Her existence had to be honored
Then I stopped going to her grave and yelling profanities at God. I still thought of Zim every day. I talked to people who had loved and lost animals. We talked about them and cried together and that helped. People love their animals and you have to love people for that. There will always be an empty space when I walk in the door. It makes me sad that nobody hides my shoes anymore. That bright star shining out in a dreary sky has stopped shining. I still don't know why my dog died. If there was a plan it was a stupid one.
Sometimes I still go to where I buried Zim. It feels good to sit there and tell her that I love her and cry. But it's ok to still cry because I did love her. Now I am more human. Now I feel more and I am thankful that I had the honor of having Zim in my life.
Months later, I was reading a book written by a wise woman. A realization came to me about Zim. When I met her, a new type of love was born into my life. Because of her I felt a simple, pure and unconditional love that I had never felt before. She couldn't stay. We had to be separated eventually. We were separated years too soon if had been up to me but it wasn't up to me. I was separated from Zim but that love she brought into my life is with me forever. She gave me that gift.

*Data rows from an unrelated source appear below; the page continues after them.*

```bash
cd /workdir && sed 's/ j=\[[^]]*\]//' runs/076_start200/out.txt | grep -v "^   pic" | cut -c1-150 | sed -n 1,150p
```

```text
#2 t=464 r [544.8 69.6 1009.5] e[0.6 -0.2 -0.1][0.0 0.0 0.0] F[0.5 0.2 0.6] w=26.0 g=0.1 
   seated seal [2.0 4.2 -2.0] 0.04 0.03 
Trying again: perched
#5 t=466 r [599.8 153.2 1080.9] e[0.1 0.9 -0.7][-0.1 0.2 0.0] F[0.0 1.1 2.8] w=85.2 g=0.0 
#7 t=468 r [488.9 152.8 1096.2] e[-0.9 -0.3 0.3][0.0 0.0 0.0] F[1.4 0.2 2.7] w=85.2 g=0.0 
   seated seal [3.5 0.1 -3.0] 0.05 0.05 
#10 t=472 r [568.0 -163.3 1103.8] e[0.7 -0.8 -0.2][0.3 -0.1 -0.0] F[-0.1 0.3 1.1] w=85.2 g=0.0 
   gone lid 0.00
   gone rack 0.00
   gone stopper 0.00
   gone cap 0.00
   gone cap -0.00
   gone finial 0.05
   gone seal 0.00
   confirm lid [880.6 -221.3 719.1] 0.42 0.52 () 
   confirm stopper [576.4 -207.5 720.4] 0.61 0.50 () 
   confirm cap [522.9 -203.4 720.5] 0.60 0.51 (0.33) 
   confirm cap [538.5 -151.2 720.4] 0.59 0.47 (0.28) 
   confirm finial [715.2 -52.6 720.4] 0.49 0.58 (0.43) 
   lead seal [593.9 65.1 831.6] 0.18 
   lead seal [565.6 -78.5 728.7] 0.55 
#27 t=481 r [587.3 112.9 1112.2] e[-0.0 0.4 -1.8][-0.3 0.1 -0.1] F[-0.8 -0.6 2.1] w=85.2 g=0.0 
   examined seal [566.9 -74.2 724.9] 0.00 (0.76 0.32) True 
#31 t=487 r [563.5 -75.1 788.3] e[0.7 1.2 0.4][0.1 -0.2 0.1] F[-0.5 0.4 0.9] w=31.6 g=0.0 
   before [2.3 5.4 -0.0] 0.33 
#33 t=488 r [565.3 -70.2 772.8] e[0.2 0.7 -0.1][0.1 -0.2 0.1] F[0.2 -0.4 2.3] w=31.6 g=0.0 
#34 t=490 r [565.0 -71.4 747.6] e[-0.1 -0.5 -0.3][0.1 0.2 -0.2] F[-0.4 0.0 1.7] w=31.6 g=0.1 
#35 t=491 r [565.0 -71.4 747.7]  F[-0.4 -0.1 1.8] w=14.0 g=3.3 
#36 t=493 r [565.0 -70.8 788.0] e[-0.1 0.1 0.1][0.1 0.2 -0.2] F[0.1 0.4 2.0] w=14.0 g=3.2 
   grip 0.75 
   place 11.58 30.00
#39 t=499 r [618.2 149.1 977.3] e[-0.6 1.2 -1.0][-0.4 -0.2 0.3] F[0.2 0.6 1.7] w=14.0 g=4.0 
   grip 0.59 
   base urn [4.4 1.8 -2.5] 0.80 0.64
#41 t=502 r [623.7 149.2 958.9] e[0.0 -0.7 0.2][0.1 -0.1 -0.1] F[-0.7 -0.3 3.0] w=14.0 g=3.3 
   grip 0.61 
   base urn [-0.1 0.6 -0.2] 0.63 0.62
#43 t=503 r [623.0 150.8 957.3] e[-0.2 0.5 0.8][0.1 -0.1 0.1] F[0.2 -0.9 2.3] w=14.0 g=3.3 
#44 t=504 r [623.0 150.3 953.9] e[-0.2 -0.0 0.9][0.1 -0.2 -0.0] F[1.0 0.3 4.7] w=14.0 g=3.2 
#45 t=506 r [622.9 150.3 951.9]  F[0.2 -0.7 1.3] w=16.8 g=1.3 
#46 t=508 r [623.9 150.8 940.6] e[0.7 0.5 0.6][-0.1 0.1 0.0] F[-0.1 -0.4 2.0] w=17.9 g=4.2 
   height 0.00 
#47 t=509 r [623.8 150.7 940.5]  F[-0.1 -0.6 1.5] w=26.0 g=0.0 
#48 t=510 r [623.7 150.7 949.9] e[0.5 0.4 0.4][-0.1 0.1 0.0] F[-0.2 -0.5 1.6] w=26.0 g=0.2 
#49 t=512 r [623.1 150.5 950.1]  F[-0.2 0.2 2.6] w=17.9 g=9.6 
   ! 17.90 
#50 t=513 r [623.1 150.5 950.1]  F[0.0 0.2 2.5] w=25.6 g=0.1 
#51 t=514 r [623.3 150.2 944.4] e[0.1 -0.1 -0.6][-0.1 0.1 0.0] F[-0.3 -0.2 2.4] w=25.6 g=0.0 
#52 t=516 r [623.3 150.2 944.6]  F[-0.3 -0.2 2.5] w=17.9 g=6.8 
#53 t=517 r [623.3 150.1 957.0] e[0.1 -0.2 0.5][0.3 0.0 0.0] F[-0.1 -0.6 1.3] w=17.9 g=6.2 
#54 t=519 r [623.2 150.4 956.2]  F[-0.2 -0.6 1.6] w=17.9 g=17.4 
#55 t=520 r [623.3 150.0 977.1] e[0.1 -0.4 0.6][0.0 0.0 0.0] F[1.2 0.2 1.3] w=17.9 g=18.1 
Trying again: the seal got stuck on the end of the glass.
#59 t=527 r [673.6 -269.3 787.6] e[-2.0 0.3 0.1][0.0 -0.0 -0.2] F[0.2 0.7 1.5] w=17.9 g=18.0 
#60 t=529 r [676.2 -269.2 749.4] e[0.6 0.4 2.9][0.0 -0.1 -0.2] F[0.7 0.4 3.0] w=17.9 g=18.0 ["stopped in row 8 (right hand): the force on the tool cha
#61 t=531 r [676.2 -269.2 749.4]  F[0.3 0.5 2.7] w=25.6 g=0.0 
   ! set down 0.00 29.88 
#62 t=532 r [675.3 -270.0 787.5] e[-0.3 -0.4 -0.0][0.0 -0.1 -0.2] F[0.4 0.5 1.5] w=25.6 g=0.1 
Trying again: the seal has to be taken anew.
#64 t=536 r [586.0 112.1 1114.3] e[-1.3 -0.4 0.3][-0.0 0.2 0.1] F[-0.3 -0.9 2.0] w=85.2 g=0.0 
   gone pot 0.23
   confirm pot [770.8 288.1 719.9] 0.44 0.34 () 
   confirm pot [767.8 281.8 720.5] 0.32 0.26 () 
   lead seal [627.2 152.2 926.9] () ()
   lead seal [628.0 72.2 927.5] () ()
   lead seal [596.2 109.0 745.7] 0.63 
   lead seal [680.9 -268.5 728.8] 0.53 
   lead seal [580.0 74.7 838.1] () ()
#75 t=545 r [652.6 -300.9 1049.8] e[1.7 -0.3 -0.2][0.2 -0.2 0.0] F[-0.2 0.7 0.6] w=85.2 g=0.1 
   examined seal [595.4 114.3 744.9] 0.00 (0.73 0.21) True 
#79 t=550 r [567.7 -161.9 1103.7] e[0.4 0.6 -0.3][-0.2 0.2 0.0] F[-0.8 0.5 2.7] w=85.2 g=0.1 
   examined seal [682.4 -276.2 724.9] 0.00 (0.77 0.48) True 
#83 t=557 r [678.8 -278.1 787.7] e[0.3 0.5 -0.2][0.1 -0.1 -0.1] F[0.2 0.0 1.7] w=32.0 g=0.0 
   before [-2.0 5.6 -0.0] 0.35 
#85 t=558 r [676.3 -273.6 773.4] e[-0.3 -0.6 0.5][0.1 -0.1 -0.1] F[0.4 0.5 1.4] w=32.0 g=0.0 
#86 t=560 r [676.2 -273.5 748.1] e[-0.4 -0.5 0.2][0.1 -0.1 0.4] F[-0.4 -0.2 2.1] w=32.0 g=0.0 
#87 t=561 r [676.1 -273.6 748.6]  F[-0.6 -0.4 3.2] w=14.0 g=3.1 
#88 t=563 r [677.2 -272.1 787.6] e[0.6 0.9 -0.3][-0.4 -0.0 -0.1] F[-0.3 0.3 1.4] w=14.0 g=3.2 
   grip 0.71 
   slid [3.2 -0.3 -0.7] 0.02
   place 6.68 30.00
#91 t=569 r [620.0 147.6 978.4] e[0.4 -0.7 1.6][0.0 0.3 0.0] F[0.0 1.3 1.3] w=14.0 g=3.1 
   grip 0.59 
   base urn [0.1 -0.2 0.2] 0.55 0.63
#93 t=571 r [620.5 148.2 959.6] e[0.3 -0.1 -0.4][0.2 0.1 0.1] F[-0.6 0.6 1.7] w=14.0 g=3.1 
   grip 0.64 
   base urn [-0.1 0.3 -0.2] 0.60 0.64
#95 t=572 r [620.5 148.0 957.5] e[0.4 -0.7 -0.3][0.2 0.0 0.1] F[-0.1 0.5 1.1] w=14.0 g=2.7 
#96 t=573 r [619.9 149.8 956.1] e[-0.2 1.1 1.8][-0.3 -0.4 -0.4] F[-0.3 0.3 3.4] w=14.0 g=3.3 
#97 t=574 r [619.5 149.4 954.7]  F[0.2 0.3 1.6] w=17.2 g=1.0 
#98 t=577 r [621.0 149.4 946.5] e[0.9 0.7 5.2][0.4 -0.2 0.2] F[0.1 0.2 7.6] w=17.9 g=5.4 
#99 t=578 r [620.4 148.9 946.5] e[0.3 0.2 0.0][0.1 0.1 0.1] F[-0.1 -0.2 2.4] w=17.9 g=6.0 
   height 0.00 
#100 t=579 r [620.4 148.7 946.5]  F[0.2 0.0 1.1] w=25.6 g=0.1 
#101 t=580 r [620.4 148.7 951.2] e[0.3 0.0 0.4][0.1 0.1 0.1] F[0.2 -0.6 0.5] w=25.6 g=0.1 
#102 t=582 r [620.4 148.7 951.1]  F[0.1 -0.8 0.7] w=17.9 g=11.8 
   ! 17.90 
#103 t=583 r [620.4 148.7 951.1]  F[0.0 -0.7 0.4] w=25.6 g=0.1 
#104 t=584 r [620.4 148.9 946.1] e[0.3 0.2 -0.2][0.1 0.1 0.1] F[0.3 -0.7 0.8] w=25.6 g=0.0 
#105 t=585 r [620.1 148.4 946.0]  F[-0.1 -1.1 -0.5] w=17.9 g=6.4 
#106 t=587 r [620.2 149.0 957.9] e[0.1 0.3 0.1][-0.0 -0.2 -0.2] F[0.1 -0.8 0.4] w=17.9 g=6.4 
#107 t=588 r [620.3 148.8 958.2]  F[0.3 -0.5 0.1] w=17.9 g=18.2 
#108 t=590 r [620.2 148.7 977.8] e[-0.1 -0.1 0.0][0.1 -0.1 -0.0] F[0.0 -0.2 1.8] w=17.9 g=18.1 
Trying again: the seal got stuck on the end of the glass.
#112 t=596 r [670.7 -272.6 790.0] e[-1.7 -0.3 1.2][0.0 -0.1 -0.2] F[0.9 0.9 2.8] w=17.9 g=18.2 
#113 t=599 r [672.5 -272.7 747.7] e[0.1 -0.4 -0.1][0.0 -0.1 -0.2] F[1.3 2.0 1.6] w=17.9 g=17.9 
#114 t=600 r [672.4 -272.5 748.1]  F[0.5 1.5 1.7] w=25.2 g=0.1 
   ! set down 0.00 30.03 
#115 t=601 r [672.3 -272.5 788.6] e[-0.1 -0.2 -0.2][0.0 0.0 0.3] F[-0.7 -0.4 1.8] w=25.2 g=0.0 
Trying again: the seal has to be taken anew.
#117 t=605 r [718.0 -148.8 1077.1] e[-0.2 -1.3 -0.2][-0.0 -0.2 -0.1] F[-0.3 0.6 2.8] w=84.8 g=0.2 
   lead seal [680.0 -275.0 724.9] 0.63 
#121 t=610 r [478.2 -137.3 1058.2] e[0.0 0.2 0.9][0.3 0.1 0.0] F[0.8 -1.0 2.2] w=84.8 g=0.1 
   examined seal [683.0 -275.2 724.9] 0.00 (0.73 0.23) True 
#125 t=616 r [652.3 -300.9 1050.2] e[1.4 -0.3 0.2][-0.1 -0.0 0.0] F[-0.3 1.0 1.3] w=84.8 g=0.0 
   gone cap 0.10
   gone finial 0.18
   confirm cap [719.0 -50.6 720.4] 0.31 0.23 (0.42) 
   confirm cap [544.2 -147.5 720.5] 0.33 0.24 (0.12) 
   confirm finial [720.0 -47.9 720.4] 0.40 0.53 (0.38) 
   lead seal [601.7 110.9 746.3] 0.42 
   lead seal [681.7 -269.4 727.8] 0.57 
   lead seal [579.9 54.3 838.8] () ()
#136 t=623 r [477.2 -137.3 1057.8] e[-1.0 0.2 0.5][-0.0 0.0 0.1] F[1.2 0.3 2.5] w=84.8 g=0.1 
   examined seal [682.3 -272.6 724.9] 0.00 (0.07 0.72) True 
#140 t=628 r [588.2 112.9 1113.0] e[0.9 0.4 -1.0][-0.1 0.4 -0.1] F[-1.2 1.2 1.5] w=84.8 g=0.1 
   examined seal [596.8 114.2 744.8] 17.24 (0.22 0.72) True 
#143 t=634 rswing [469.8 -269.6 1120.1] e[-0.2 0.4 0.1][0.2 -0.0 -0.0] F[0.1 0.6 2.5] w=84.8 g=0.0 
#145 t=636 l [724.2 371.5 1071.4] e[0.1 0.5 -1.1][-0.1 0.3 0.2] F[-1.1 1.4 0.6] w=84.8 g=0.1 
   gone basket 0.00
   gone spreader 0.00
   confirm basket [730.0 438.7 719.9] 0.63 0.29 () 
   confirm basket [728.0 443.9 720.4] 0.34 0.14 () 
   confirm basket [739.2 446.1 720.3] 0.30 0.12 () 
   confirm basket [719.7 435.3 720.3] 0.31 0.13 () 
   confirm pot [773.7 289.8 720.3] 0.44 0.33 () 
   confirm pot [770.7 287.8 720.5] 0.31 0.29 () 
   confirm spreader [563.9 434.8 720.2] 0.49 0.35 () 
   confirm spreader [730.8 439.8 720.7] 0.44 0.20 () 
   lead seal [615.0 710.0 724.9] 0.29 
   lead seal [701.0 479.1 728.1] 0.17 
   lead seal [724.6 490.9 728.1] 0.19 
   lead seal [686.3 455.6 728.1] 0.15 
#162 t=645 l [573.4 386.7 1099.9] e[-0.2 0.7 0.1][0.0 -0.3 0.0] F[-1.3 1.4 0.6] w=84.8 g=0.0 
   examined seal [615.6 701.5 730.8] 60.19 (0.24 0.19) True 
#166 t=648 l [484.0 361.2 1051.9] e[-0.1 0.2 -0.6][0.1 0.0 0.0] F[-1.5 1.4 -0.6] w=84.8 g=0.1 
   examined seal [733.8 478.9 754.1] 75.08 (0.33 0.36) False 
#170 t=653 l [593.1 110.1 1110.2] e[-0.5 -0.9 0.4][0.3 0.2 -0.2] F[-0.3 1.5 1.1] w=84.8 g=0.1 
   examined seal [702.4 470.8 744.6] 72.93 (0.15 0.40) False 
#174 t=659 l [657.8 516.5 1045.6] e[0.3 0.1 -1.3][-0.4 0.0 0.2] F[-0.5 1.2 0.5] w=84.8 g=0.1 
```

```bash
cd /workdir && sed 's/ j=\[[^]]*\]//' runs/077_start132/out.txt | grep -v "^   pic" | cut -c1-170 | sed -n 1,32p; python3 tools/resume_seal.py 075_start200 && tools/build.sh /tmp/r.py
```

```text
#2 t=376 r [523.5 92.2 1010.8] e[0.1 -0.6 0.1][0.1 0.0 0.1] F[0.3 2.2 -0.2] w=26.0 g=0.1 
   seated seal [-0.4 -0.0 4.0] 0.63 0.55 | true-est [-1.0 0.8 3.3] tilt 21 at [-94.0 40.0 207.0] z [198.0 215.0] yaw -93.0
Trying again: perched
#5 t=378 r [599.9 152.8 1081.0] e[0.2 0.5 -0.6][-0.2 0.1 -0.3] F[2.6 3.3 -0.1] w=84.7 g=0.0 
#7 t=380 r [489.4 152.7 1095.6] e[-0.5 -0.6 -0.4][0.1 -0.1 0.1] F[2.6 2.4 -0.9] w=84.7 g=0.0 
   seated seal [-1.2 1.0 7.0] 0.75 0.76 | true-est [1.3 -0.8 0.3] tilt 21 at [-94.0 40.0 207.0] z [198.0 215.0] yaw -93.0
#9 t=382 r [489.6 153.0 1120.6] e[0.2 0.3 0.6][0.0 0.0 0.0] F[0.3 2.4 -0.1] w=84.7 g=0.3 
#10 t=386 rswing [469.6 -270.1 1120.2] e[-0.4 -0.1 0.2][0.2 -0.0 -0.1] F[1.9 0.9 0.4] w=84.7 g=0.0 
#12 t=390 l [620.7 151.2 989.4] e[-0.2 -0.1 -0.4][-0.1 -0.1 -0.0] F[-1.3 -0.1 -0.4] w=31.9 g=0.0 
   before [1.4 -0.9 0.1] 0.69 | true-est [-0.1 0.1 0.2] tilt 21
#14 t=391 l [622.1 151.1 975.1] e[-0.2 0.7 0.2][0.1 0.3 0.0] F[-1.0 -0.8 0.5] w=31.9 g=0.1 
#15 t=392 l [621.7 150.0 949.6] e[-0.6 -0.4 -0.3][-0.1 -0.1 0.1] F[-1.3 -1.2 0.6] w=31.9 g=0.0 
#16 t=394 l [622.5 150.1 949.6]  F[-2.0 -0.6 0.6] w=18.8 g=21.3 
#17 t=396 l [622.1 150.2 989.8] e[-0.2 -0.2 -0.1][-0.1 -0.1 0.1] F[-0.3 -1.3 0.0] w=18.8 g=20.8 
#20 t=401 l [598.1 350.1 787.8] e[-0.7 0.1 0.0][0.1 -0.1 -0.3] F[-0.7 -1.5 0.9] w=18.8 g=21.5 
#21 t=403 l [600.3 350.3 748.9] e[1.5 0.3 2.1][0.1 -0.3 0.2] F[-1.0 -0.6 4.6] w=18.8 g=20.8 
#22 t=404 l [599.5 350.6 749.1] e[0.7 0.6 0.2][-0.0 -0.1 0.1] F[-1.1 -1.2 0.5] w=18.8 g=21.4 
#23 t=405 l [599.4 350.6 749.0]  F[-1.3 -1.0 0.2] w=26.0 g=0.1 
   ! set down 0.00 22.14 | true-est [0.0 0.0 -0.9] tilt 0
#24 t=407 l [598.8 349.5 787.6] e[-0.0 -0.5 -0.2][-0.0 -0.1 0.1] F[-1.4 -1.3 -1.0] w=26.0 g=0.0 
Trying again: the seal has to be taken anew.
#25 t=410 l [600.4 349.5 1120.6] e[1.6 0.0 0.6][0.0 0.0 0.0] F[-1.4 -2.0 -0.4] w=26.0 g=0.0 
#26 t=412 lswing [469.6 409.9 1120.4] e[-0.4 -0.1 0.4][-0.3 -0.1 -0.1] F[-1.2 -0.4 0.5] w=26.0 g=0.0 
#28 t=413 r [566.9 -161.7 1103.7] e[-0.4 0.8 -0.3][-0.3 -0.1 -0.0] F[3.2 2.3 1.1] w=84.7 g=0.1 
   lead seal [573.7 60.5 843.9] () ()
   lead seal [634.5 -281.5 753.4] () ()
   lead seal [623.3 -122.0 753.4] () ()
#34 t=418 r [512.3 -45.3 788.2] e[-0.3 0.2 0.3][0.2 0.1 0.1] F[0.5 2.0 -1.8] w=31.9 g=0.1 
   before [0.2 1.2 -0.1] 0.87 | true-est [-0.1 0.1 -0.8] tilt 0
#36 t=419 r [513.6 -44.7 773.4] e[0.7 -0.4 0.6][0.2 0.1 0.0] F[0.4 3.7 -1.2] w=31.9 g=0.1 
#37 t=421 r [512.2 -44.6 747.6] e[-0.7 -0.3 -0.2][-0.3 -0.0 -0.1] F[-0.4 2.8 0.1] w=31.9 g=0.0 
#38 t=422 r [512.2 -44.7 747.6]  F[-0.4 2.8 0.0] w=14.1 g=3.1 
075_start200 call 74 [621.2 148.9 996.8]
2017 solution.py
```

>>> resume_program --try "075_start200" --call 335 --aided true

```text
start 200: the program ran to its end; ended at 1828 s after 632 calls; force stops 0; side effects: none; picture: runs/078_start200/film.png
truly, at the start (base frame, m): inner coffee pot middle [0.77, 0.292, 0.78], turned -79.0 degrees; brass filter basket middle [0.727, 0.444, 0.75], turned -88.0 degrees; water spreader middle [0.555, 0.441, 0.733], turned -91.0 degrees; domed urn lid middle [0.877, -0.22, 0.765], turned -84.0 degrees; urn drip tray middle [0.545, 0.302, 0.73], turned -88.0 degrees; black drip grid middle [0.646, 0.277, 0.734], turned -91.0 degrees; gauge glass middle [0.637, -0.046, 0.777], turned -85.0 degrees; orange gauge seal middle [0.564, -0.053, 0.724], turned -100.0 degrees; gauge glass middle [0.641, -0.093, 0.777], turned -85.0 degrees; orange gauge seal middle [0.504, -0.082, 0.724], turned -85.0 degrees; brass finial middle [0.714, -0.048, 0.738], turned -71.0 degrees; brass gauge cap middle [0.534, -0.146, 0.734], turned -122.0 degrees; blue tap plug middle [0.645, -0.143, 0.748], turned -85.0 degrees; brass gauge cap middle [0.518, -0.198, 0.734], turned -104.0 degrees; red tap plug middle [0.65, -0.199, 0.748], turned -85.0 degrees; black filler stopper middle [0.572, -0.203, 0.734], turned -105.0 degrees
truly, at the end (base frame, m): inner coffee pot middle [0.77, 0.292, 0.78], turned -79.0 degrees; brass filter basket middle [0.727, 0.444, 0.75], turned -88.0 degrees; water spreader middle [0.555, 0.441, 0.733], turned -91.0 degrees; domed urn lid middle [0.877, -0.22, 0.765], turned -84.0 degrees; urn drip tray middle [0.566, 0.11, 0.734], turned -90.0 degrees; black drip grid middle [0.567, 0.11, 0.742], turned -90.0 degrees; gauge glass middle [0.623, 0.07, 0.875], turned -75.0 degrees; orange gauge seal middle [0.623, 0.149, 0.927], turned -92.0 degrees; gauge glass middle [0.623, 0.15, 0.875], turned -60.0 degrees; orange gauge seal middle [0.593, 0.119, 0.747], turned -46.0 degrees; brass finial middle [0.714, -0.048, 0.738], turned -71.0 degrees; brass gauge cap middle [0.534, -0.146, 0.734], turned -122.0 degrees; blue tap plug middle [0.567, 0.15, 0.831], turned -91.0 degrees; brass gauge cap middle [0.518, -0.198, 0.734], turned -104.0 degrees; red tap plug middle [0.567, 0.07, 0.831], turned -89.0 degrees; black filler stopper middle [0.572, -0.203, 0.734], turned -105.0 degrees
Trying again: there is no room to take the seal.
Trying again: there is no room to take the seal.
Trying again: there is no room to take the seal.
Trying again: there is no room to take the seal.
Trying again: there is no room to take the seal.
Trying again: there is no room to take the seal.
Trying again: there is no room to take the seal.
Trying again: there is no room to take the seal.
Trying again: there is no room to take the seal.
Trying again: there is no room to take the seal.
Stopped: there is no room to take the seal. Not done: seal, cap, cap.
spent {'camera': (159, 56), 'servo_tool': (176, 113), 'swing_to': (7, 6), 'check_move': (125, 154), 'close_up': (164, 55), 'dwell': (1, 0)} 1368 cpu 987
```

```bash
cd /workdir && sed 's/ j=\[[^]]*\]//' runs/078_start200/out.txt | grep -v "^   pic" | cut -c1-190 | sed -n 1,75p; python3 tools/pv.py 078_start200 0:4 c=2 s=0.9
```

The same night that Zim died we got a kitten that we had been waiting on until it got old enough to leave its mother. One night, I was sitting on my bed and this tiny cat came up to me and put one paw then the other paw on my leg. Then he laid his little head down on his paws. I thought, "Oh no. Here we go again." Years from now I'll be crying all over again but it doesn't matter- we love our animals.
Their lives are temporary but the love they give us stays forever.